American anti-abortion activist (born 1988)

Lila Grace Rose (born July 27, 1988) is an American anti-abortion activist who is the founder and president of the anti-abortion organization Live Action. She has conducted undercover investigations of abortion facilities in the United States, including affiliates of Planned Parenthood Federation of America.

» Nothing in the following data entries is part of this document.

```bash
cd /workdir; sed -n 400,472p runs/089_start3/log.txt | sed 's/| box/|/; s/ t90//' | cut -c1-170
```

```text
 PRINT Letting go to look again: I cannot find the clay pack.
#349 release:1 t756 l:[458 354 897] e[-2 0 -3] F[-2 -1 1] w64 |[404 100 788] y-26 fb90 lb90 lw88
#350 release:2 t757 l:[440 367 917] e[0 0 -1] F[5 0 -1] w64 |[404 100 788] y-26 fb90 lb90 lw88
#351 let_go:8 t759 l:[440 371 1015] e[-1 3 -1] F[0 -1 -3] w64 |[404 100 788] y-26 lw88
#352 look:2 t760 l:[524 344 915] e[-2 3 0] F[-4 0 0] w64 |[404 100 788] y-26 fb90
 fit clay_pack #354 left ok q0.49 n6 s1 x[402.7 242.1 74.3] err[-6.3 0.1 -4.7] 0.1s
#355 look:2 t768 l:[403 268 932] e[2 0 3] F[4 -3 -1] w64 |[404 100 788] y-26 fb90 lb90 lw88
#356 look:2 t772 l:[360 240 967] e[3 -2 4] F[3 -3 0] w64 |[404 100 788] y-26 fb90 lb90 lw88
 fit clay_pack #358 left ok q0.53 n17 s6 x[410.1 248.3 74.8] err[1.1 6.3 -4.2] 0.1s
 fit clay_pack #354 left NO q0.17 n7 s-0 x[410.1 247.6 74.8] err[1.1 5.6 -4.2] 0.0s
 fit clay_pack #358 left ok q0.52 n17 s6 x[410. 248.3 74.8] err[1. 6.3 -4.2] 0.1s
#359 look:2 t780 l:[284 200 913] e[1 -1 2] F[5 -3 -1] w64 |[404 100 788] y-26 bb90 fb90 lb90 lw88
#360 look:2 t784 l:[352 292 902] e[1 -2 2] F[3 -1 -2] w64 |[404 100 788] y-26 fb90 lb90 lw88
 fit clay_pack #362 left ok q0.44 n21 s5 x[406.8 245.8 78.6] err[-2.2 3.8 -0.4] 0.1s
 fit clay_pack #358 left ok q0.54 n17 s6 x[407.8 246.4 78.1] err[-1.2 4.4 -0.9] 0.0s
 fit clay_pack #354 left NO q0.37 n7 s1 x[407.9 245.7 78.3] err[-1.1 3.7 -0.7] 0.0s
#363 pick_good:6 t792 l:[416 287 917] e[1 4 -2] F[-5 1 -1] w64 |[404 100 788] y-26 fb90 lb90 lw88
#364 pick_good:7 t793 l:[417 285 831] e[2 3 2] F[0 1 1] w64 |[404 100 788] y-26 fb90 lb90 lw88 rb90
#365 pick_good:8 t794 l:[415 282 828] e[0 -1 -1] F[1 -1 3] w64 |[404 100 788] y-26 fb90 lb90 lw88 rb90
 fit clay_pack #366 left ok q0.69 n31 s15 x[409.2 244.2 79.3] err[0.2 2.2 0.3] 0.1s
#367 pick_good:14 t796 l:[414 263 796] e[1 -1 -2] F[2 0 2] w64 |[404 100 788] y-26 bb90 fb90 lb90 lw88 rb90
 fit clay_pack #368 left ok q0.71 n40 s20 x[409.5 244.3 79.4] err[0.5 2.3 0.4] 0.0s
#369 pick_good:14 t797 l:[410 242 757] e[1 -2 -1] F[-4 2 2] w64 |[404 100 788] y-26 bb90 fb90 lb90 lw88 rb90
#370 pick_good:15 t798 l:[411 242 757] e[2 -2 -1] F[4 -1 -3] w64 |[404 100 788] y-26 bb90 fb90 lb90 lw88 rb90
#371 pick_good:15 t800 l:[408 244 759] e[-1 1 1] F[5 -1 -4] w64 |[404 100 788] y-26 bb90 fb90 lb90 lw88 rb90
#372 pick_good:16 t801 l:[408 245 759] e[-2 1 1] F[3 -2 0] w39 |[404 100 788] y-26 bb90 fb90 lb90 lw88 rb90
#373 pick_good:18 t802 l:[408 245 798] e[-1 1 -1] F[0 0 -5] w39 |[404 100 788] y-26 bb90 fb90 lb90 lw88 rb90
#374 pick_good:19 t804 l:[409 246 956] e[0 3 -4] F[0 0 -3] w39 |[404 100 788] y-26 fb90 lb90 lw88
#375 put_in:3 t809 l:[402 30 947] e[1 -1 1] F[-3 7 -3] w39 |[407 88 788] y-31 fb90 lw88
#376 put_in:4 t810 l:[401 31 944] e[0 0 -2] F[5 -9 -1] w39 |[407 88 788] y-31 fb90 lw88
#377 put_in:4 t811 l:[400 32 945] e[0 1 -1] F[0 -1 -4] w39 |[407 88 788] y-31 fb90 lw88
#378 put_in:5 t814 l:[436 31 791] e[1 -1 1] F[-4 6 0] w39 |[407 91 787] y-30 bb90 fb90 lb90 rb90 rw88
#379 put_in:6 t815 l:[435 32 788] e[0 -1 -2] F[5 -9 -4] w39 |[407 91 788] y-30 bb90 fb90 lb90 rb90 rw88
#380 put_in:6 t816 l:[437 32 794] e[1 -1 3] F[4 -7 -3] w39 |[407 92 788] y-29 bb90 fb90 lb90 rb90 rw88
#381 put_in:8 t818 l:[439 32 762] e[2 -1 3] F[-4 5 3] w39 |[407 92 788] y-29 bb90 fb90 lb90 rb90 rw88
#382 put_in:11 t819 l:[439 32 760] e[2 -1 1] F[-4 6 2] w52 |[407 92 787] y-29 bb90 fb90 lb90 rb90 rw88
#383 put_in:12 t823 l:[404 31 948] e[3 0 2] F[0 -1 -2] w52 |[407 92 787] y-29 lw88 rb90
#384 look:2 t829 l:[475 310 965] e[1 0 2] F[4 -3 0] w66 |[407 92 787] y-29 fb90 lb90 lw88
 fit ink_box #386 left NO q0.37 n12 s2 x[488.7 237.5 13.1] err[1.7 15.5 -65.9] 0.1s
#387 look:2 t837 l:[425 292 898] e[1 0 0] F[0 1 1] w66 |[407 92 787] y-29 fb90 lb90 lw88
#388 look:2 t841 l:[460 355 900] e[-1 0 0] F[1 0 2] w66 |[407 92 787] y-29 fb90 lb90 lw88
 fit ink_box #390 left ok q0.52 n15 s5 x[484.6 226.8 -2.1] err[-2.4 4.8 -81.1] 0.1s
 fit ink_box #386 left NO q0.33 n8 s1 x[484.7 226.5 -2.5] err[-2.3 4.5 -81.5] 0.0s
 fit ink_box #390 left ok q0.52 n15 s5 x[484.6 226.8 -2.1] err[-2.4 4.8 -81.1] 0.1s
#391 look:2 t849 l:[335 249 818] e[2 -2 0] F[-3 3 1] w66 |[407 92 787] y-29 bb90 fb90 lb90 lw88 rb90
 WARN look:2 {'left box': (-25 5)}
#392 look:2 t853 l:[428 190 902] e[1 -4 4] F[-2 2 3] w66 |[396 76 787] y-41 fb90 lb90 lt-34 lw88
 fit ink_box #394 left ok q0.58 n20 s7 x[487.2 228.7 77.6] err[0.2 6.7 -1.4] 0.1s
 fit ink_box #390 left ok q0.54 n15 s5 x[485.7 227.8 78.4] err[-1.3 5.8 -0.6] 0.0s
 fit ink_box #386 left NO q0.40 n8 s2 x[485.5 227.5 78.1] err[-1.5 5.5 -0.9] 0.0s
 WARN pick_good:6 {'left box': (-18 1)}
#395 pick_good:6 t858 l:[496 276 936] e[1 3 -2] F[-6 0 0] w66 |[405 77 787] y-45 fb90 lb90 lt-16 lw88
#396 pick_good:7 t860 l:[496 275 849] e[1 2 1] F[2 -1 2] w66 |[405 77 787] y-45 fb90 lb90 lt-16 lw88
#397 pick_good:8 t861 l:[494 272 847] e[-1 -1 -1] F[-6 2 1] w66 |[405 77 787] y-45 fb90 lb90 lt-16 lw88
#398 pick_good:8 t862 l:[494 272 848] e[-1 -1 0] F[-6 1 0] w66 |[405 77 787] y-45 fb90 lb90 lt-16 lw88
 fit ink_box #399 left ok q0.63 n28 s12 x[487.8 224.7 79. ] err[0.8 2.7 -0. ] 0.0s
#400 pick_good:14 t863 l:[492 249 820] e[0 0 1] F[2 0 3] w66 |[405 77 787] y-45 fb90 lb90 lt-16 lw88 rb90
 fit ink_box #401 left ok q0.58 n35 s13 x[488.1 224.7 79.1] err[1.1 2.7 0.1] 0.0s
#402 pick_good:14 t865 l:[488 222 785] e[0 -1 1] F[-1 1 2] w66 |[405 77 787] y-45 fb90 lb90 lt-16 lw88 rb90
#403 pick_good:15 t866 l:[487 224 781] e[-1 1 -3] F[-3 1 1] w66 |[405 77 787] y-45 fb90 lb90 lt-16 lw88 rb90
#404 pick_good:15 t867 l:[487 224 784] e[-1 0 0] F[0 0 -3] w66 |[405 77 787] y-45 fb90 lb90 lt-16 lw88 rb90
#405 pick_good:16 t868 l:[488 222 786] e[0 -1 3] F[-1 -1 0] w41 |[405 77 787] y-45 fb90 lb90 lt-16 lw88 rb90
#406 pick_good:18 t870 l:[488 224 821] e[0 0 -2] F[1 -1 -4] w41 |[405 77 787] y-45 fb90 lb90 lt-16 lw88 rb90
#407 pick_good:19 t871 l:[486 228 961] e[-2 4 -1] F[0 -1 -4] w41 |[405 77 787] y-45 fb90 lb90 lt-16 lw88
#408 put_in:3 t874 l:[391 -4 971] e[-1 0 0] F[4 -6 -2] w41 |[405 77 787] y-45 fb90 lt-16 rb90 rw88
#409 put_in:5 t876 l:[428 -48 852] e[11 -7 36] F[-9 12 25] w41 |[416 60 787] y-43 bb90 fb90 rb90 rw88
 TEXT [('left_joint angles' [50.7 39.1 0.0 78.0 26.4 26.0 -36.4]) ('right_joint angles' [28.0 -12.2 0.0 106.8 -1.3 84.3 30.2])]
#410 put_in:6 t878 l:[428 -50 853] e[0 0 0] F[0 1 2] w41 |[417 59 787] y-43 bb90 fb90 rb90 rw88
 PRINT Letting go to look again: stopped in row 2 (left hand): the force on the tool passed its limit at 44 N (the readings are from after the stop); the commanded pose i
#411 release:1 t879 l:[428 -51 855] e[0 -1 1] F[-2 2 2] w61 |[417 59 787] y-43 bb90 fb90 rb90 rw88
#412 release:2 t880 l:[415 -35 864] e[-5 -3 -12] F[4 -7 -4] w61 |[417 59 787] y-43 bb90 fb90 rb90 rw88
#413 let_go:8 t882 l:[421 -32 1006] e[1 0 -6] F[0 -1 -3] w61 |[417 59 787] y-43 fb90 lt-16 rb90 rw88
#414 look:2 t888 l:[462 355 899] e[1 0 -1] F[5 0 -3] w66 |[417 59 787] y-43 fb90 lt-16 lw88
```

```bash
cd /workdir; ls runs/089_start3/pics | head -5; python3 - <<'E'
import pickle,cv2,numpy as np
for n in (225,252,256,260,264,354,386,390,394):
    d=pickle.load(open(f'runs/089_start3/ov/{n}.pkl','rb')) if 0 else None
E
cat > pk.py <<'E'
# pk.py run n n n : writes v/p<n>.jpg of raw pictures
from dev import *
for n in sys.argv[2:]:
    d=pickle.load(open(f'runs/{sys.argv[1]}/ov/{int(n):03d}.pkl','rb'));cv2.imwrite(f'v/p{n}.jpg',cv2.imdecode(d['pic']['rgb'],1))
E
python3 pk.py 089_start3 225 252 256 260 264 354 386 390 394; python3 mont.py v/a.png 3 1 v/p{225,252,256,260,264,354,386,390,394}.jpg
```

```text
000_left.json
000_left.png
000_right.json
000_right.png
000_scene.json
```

==Early life and education==
Rose was raised in San Jose, California, the third of eight children. She was home-schooled through the end of high school and majored in history at the University of California, Los Angeles. She was raised as Evangelical Protestant and later converted to Roman Catholicism.

== Activism ==
In 2003, at the age of 15, Rose founded the anti-abortion group Live Action and began giving presentations to schools and youth groups. While at UCLA, she partnered with conservative activist James O'Keefe to conduct undercover videos of abortion providers.

Rose has concentrated her activism on Planned Parenthood and National Abortion Federation affiliates in the United States, focusing on the anti-abortion interpretation of the moral and ethical aspects of abortion and financial issues in the abortion industry. She has also highlighted the high abortion rate in the African-American community.

In 2006, Rose, as a college freshman, conducted her first undercover video investigation on abortion at UCLA's Arthur Ashe Student Health and Wellness Center. Her freshman year she also founded the anti-abortion student magazine The Advocate.

In 2007, Rose visited two Planned Parenthood facilities in Los Angeles and recorded undercover videos while purporting to be a 15-year-old girl who had been impregnated by a 23-year-old male who was accompanying her, telling staffers she did not want her parents to find out about the relationship. No employee at either clinic objected to the situation, and a receptionist at one facility "told Rose to say she was 16, because if she was 15, the clinic would have to make a report to the police." Rose has posed as an abortion-seeking teen impregnated by an older man in additional stings at Planned Parenthood clinics in Indianapolis, Bloomington, Tucson, Phoenix and Memphis. According to Politico, "Within the anti-abortion community, Rose has been widely lauded for her undercover investigations into abortion clinics."

Rose was featured in an Atlantic October 2018 original short documentary, "Meet the Face of the Millennial Anti-Abortion Movement."

In July 2019, Rose addressed the White House "social media summit" alongside President Donald Trump.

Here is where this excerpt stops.